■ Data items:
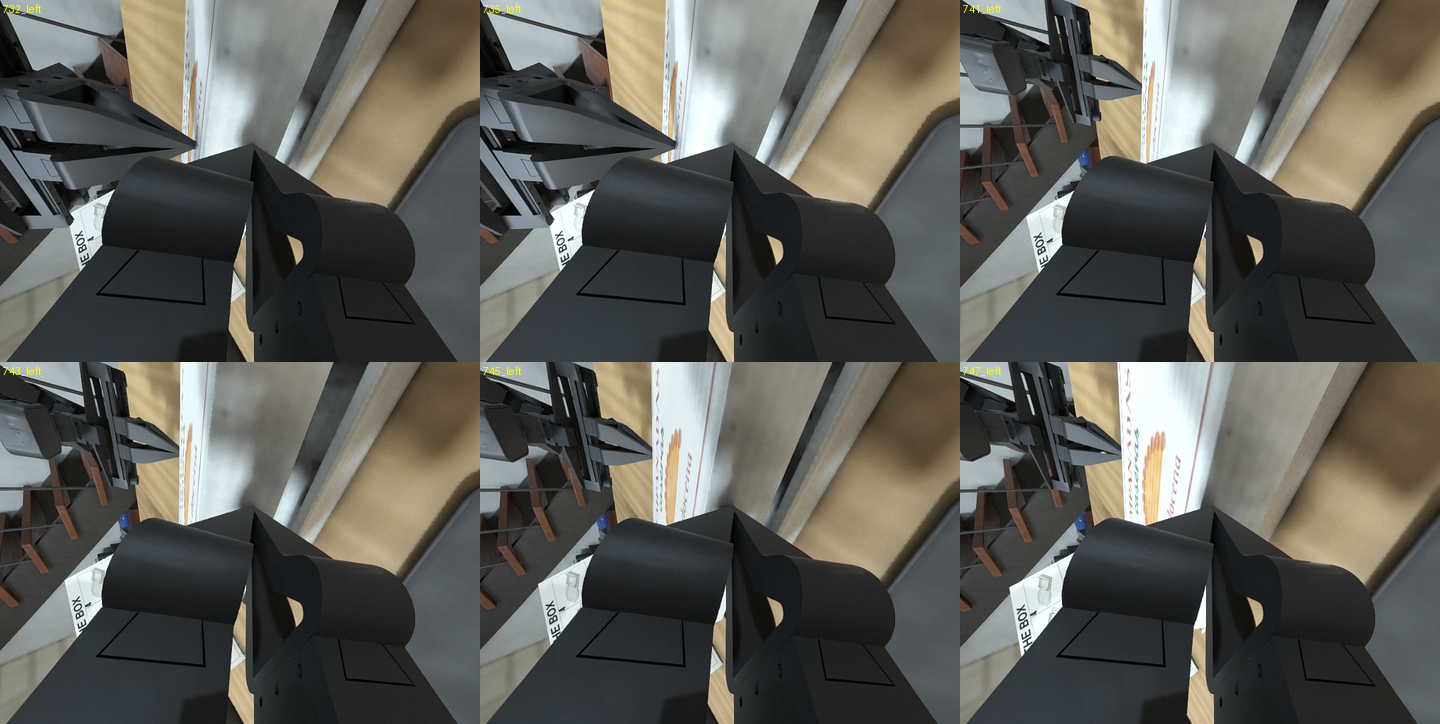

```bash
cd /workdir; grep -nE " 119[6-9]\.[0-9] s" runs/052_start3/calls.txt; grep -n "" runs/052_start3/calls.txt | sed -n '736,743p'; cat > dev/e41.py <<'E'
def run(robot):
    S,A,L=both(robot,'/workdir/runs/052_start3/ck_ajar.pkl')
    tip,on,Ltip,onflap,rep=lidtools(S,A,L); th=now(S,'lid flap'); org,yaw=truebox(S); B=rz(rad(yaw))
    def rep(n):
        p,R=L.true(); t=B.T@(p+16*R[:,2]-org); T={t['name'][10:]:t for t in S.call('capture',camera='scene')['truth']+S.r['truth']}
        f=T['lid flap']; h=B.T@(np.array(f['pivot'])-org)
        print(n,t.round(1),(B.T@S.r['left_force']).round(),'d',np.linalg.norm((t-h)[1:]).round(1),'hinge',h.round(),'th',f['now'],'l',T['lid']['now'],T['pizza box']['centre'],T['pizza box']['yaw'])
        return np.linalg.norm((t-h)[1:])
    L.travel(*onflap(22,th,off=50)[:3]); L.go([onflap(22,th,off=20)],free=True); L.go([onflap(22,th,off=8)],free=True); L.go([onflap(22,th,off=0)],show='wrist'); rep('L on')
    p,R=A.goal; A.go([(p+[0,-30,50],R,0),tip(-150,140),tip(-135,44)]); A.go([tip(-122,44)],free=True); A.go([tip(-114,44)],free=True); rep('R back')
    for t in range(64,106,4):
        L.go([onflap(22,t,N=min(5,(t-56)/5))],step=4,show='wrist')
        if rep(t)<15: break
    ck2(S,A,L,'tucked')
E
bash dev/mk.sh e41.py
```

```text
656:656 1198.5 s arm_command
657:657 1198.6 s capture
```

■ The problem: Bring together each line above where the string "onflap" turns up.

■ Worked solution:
    tip,on,Ltip,onflap,rep=lidtools(S,A,L); th=now(S,'lid flap'); org,yaw=truebox(S); B=rz(rad(yaw))
    L.travel(*onflap(22,th,off=50)[:3]); L.go([onflap(22,th,off=20)],free=True); L.go([onflap(22,th,off=8)],free=True); L.go([onflap(22,th,off=0)],show='wrist'); rep('L on')
        L.go([onflap(22,t,N=min(5,(t-56)/5))],step=4,show='wrist')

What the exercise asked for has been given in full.